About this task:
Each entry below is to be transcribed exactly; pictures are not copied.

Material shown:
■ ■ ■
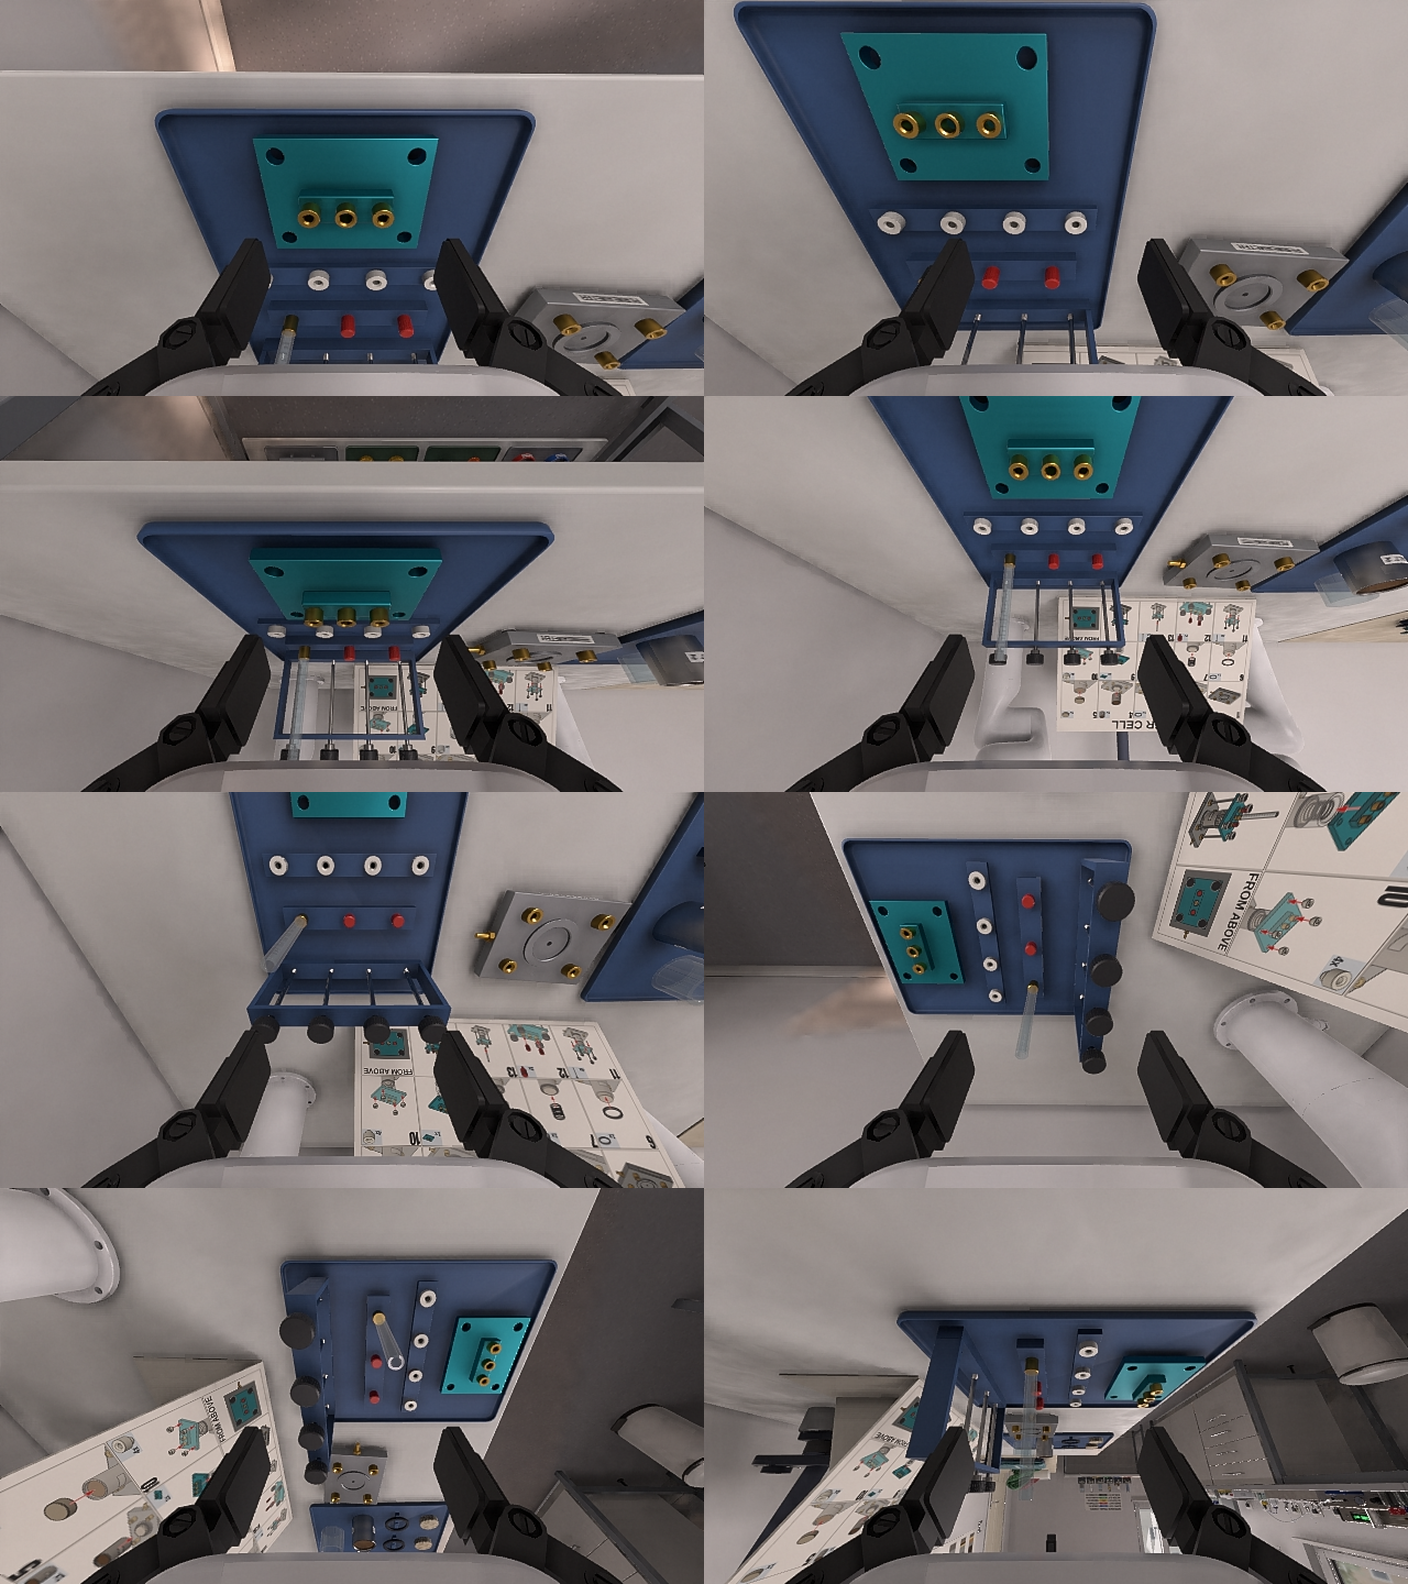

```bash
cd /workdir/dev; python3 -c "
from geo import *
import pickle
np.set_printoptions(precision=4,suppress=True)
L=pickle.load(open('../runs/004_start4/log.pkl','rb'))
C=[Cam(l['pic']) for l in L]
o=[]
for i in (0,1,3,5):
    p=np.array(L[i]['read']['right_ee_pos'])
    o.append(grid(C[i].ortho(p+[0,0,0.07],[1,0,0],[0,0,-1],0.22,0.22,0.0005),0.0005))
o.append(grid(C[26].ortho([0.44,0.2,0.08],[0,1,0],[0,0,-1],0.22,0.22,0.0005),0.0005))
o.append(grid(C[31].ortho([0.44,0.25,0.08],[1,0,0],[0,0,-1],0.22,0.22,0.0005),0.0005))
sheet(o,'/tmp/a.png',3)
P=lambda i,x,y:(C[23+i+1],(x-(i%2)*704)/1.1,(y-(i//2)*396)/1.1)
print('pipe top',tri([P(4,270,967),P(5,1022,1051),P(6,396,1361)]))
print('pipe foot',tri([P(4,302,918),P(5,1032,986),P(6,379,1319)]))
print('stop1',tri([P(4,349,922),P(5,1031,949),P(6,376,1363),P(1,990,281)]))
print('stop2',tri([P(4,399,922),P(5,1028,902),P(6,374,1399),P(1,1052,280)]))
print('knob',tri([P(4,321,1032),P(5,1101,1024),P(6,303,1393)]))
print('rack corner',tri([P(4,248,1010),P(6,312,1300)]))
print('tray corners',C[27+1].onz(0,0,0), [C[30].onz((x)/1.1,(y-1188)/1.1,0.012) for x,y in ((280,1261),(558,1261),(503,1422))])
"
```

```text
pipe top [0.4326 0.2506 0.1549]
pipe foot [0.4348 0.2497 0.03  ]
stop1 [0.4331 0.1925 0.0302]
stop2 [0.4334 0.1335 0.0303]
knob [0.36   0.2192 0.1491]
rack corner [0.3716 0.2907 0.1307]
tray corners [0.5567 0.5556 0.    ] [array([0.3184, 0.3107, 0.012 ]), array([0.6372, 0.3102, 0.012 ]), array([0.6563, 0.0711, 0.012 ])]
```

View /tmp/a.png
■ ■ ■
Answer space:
```bash
cd /workdir/dev; python3 -c "
from geo import *
import pickle
np.set_printoptions(precision=4,suppress=True)
L=pickle.load(open('../runs/004_start4/log.pkl','rb'))
C=[Cam(l['pic']) for l in L]
o=[]
for i in (0,1,3,5):
    p=np.array(L[i]['read']['right_ee_pos'])
    o.append(grid(C[i].ortho(p+[0,0,0.07],[1,0,0],[0,0,-1],0.22,0.22,0.0005),0.0005))
o.append(grid(C[26].ortho([0.44,0.2,0.08],[0,1,0],[0,0,-1],0.22,0.22,0.0005),0.0005))
o.append(grid(C[31].ortho([0.44,0.25,0.08],[1,0,0],[0,0,-1],0.22,0.22,0.0005),0.0005))
sheet(o,'/tmp/a.png',3)
P=lambda i,x,y:(C[23+i+1],(x-(i%2)*704)/1.1,(y-(i//2)*396)/1.1)
print('pipe top',tri([P(4,270,967),P(5,1022,1051),P(6,396,1361)]))
print('pipe foot',tri([P(4,302,918),P(5,1032,986),P(6,379,1319)]))
print('stop1',tri([P(4,349,922),P(5,1031,949),P(6,376,1363),P(1,990,281)]))
print('stop2',tri([P(4,399,922),P(5,1028,902),P(6,374,1399),P(1,1052,280)]))
print('knob',tri([P(4,321,1032),P(5,1101,1024),P(6,303,1393)]))
print('rack corner',tri([P(4,248,1010),P(6,312,1300)]))
print('tray corners',C[27+1].onz(0,0,0), [C[30].onz((x)/1.1,(y-1188)/1.1,0.012) for x,y in ((280,1261),(558,1261),(503,1422))])
"
```

```text
pipe top [0.4326 0.2506 0.1549]
pipe foot [0.4348 0.2497 0.03  ]
stop1 [0.4331 0.1925 0.0302]
stop2 [0.4334 0.1335 0.0303]
knob [0.36   0.2192 0.1491]
rack corner [0.3716 0.2907 0.1307]
tray corners [0.5567 0.5556 0.    ] [array([0.3184, 0.3107, 0.012 ]), array([0.6372, 0.3102, 0.012 ]), array([0.6563, 0.0711, 0.012 ])]
```

View /tmp/a.png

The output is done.